Гад проклятый, куда завалился? Минуту или больше я искал по карманам утренний пятачок. Неужели новый гардеробщик стянул? Вот тебе и генеральская внешность. Внешность бывает обманчива, всю жизнь слышишь эту премудрость, пора бы уже усвоить к сорока-то годам. Стянул – ясно. Завтра же поставлю вопрос о краже на ученом совете и передам дело в партком, а копию в ЦК профсоюза инвалидов. Пусть разберутся, за что им деньги ПЛОТЯТ.

А вдруг недоразумение, несправедливость? Кажется, я что-то ел сегодня в буфете.
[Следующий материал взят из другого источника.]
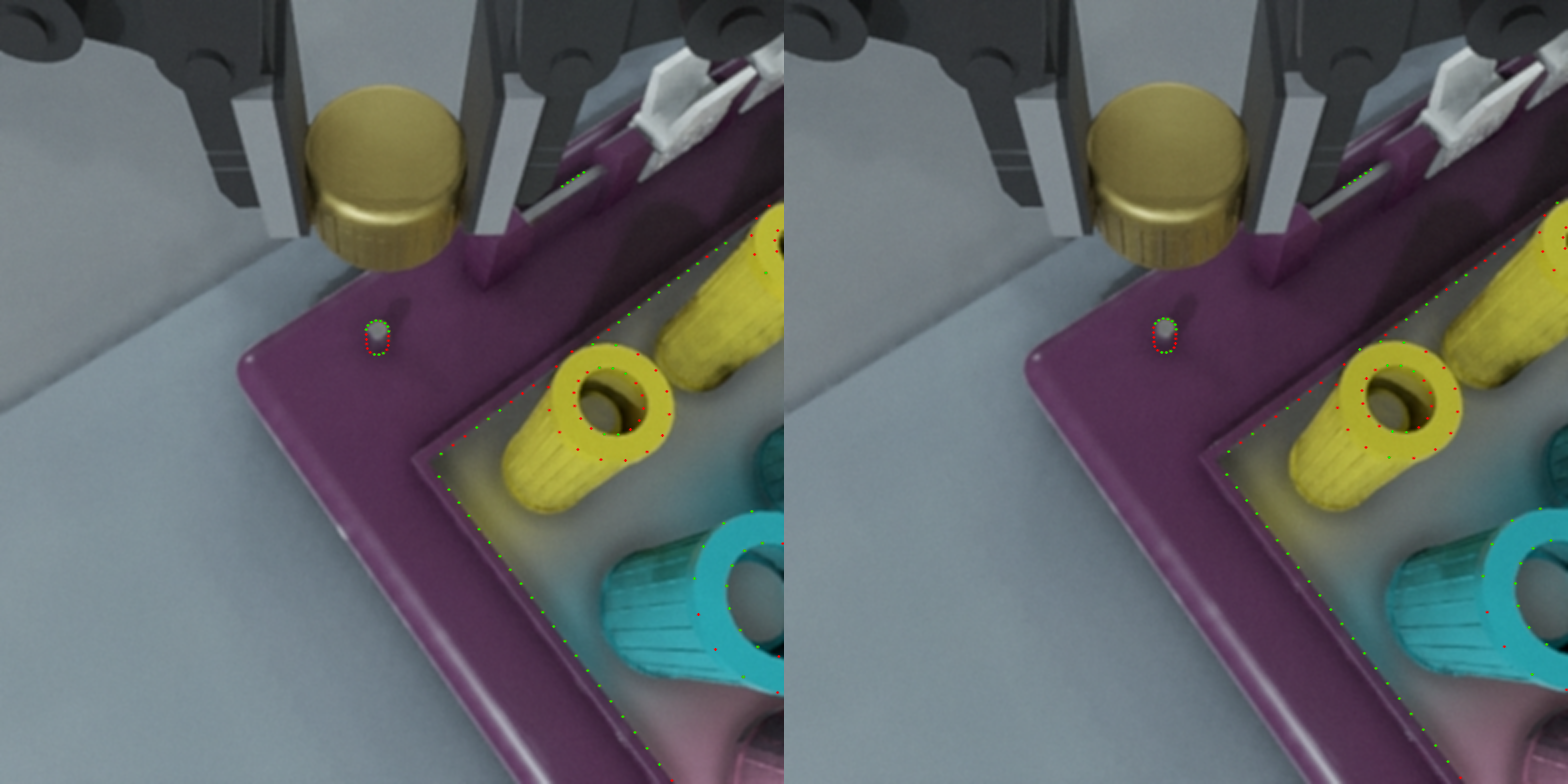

Конечно же, брал винегрет за шесть копеек и платил медью без сдачи, большой монетой и маленькой. Да вот ведь и маринованную воду я пил за пять копеек. Отчетливо помню, с каким трудом запихивал пятак в трехкопеечную щель. Да, хорошо, что разобрался, у невинного человека могли быть страшные неприятности. Короче говоря, нечего дурака валять, никого он тебе не напоминает, этот гардеробщик. Жлоб как жлоб, ничего особенного. Все у тебя в порядке, и день прошел не без пользы, а кое в чем были даже удивительные достижения.

Весело и бодро насвистывая, сокрушительный удачливый мужчина подошел к длинному ряду подмигивающих меняльных аппаратов.

Вот она, цивилизация! В 1913 году в царской России не было ни одного меняльного аппарата, сейчас на одной только нашей станции четырнадцать меняльных аппаратов. Выбирай, какой хочешь!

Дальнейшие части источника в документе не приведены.